Six years ago, Petr Kalal started saving for a retirement that was four decades away to reduce his reliance on a state pension system that many Czechs of his age believe will be bankrupt by the time they finish working.
The 31-year-old Prague bank clerk is part of a generation worried that today’s politicians will spend away their future by neglecting hard-to-sell structural reforms, such as pensions. Public pension liabilities are set to explode in a couple of decades.
“People who want to govern in the Czech Republic will promise you anything in the world. They will promise that we will solve pensions, we will raise everything, you don’t have to pay anything,” he said. “We should all learn from the Greek example, that one day your debts will come back to find you.”
The issue of how or whether to reform systems in place since the fall of communism 21 years ago has split political parties and voters ahead of a May 28 and May 29 general election that may decide how large a bill future generations will have to foot.
After a decade of procrastination, reforming the pension system is at the heart of how to secure future budgets and keep credit ratings agencies happy.
Unlike neighbors Slovakia, Poland and Hungary, the Czech government still relies solely on a state system that uses tax receipts from workers to pay pensioners today, rather than supplementing the system with longer-term private accounts.
Analysts in a Reuters poll listed reform of the one-pillar pension system as a key task for the next government, although the growing likelihood that no strong winner will emerge from the vote increases the risk reform may not get off the ground.
“From the long-term perspective, the fiscal debt [from pensions] is going to explode if there are no changes to the pension system,” Citibank analyst Jaromir Sindel said.

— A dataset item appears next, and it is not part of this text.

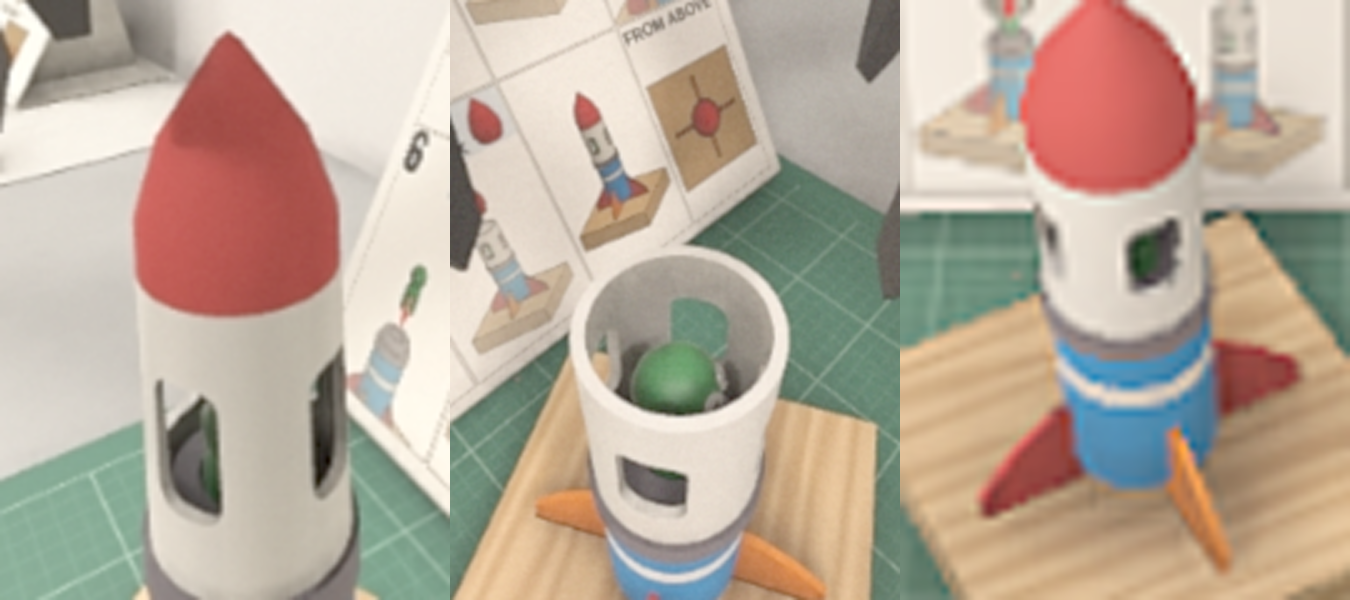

Kalal’s contemporaries pay the same amount into social security as their parents, but are set to receive far less in retirement benefits. The pay-as-you-go (PAYG) system’s debts will exceed one year of economic output by 2065, according to projections by a government council on pension reform.
With the the number of pensioners set to exceed working-age people by 2050, analysts and industry officials say there needs to be a second pillar pushing taxpayers to put money into state or private-run retirement accounts to meet the demands of an aging population and a shrinking workforce.
“Our current system ... has only one source of financing: the payroll tax. We should start to build up a fully-funded pillar, mainly for the younger generations,” said Jiri Rusnok, an executive adviser and pension director at ING Bank.
Rusnok is on a new 10-member government council that is set to make recommendations on pension reform next month.
The simple option, he said, would be to divert 3 percentage points of the 28 percent social security tax into individual accounts. More expensive would be to add a 3 percent taxpayer contribution that would be matched by the state.
The annual transition cost for the state would be about 0.5 percent to 1 percent of GDP, he said — a tall order at a time when budget deficits have to be slashed.
With European markets battered this year by the fallout from the Greek debt crisis, fiscal discipline has moved to the top of investors’ worry list and it is a hot Czech campaign topic.
The leftist Social Democrats, ahead in the polls, oppose a second pillar and want to protect the PAYG system, saying it should be up to citizens to get an individual account.
Social Democrat voters are on average older, while the right has more support among the young, reflecting their respective policy preferences. The center-right Civic Democrats are for private accounts, as are some smaller right-leaning parties.
For now, Czech state debt levels are about half the EU average, but falling revenue during the economic downturn exposed years of neglect on public spending, of which pensions accounted for 30 percent last year.
Czech Deputy Finance Minister Bohdan Hejduk estimated last month that the pension system would run a 35 billion crown (US$1.70 billion) deficit this year because of structural problems and unemployment.
A STEM agency poll a year ago showed two-thirds of Czechs thought the system needed substantial change or a complete overhaul, while the rest felt no major changes were needed.
The issue prompted two actors to copy a video from the last US presidential election urging people to persuade their grandparents not to vote for leftist parties.
The clip has attracted over 630,000 viewers and gives the message: “The left will only make debts and after your grandparents peacefully pass away, we shall have to pay for it until the end of our lives.”
Czechs have debated pension reform for more than a decade, but lack of political will has meant successive governments failed to introduce a second pillar, instead opting for changes to the PAYG system, such as raising the retirement age.
The government council debating pensions is a reincarnation of a previous body whose recommendations in 2005 fell on deaf ears because of the start of election campaigning then.
For Adam, a 34-year-old manager at a pharmaceutical company, it is best to save now, rather than count on the state system.
“I don’t think [my] state pension will be sufficient to live comfortably on, or maybe even to live on,” he said.